French President Emmanuel Macron on Thursday lauded India’s digital transformation and its pioneering role in technology governance, describing it as a global benchmark, during his keynote address at the India AI Impact Summit 2026 held at Bharat Mandapam in New Delhi.
Opening his speech with a warm “Namaste,” Macron thanked Prime Minister Narendra Modi for hosting the summit and said he was pleased to return to India after his 2024 state visit. He framed his address around a compelling story to illustrate India’s progress in digital inclusion.
“Ten years ago, a street vendor in Mumbai could not open a bank account – no address, no papers, no access. Today, the same vendor accepts payments instantly on his phone from anyone in the country,” Macron said. “That is not just a tech story; it is a civilisation story.”
Highlighting the scale of India’s digital public infrastructure, the French President said India has achieved what no other country has. “India built something that no other country in the world has built – a digital identity for 1.4 billion people, a payment system processing 20 billion transactions every month, and a health infrastructure that has issued 500 million digital health IDs,” he said, referring to the India Stack framework.
Macron noted that such achievements demonstrate how technology can drive financial inclusion and empower citizens at scale.
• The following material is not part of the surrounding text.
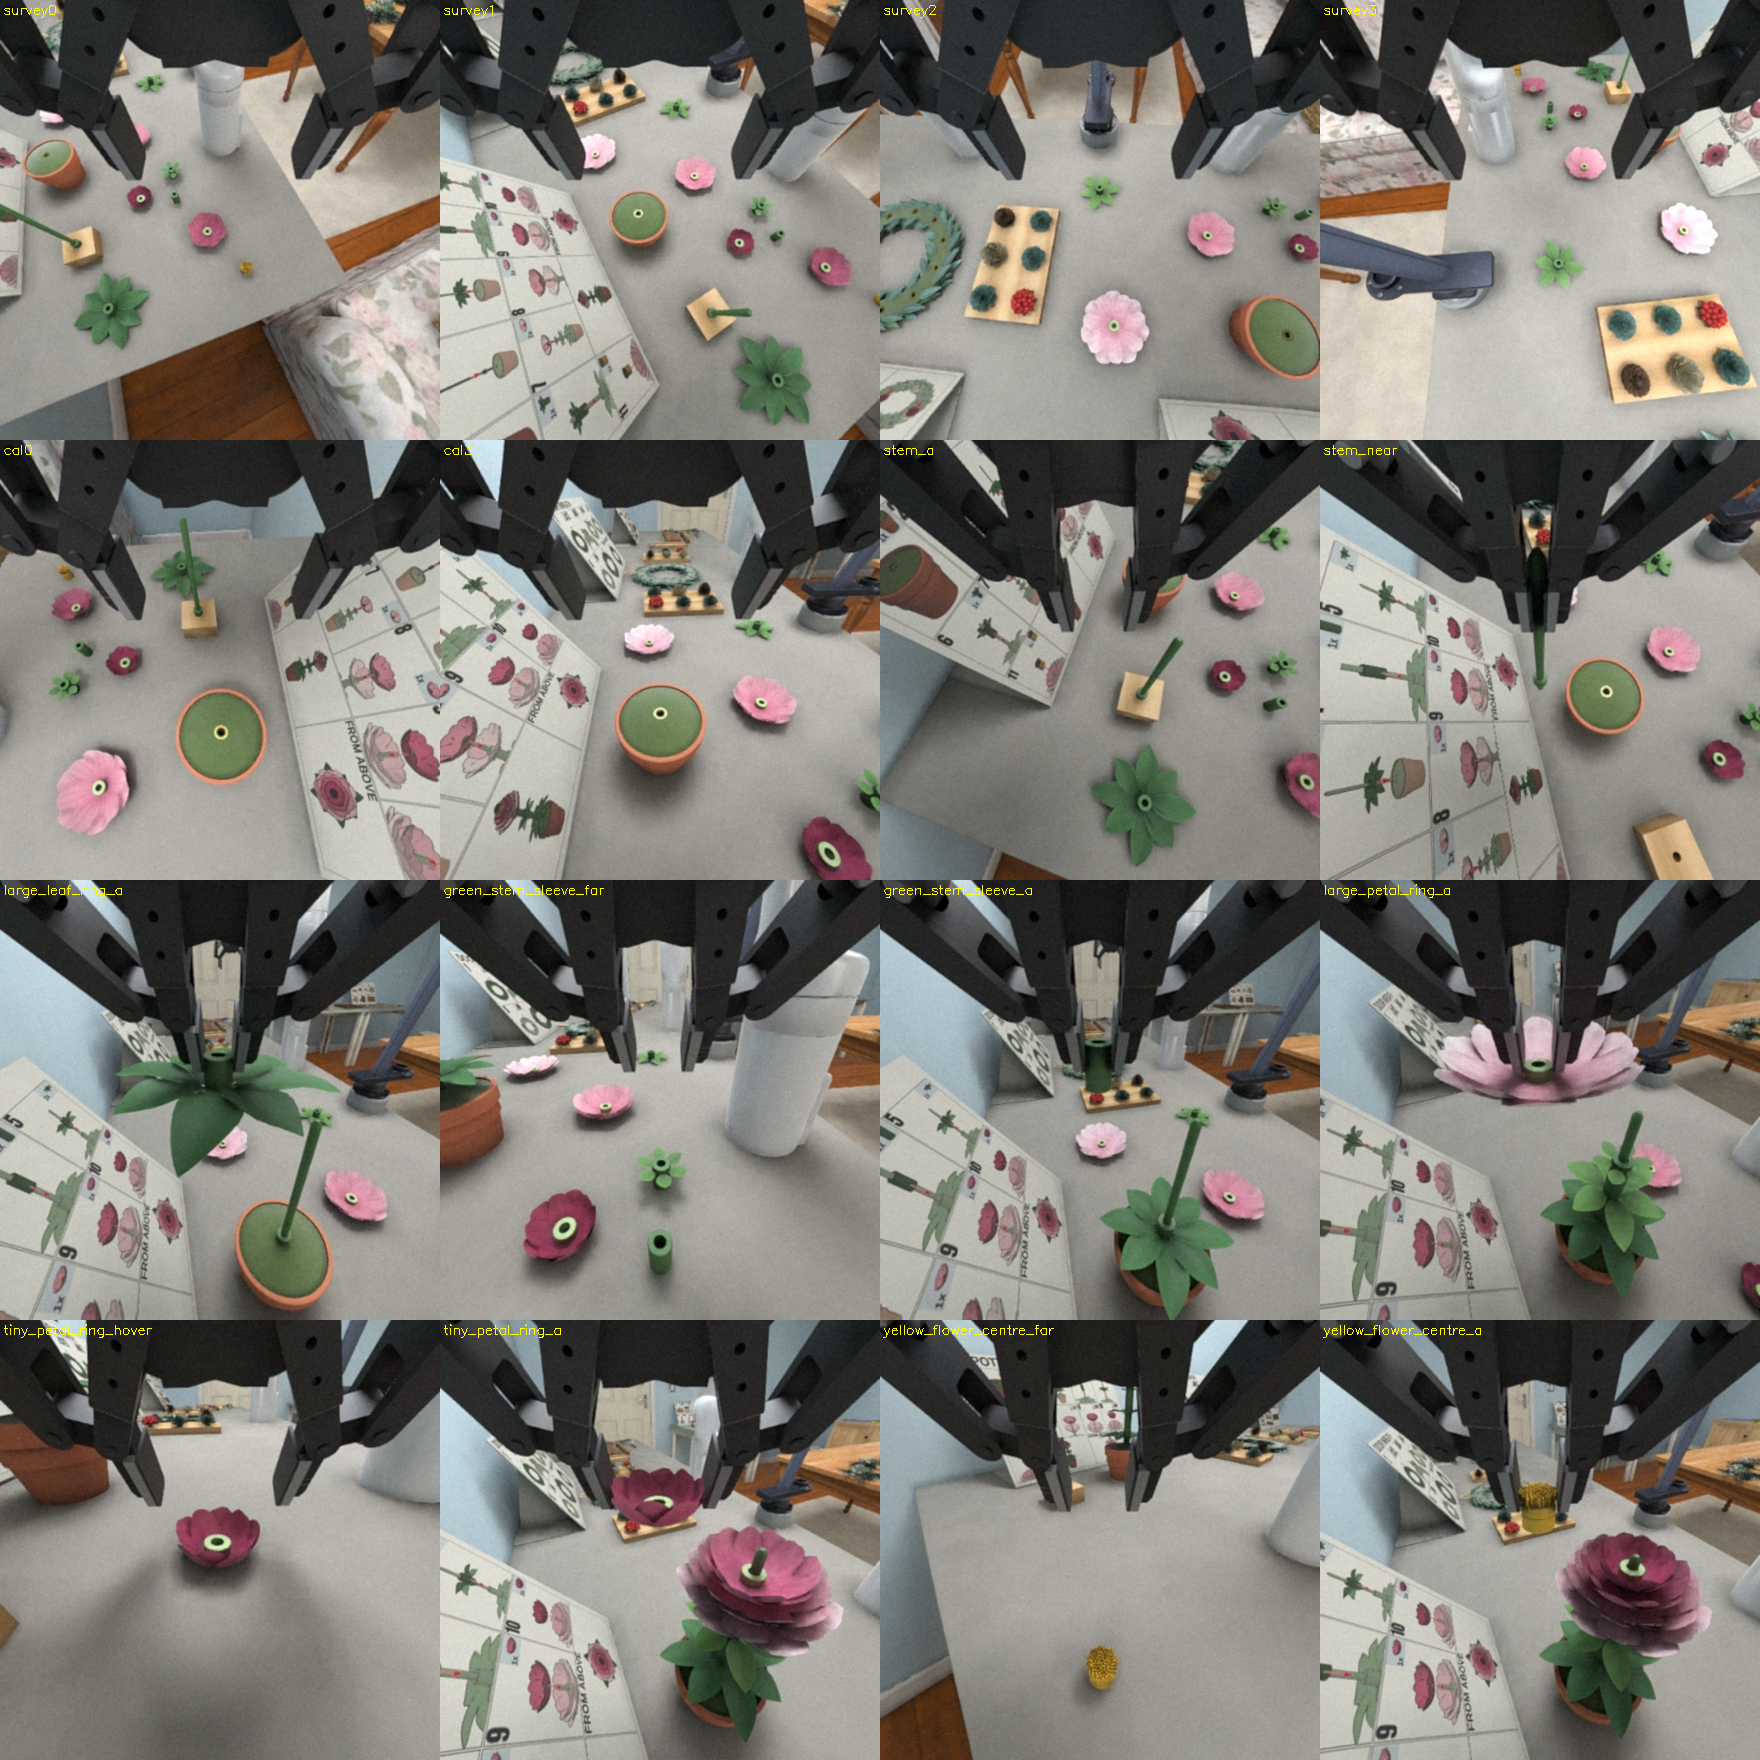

He added that the summit marks the beginning of a period of rapid technological acceleration, particularly in artificial intelligence.
Reflecting on global developments in AI, Macron observed that the technology has increasingly become a field of strategic competition. “AI, GPUs and chips are now directly linked to geopolitical and macroeconomic realities,” he said, acknowledging both the opportunities and risks associated with this transformation.
Recalling the AI Action Summit co-hosted by India and France in Paris last year, Macron said both nations had articulated a shared vision of AI as a force for good. “Artificial Intelligence must enable humanity to innovate faster and transform healthcare, energy, mobility, agriculture and public services for the benefit of mankind,” he said. “Both of us believe in this revolution.”
He praised India’s sovereign approach to AI development, including its focus on small, task-specific language models designed to run on smartphones and the deployment of 38,000 government-funded GPUs at affordable rates to support startups. Such measures, he said, reflect a deliberate strategy to foster innovation while maintaining strategic autonomy.
Returning to the story of the Mumbai street vendor, Macron said India had already disproved skeptics who once claimed that 1.4 billion people could not be brought into the digital economy. “Today, some say AI is a game only the biggest can play,” he said. “India, France, Europe and our partners may have a different way.”
“The future of AI will be built by those who combine innovation and responsibility, technology with humanity, and India and France will help to shape this future together,” said Macron.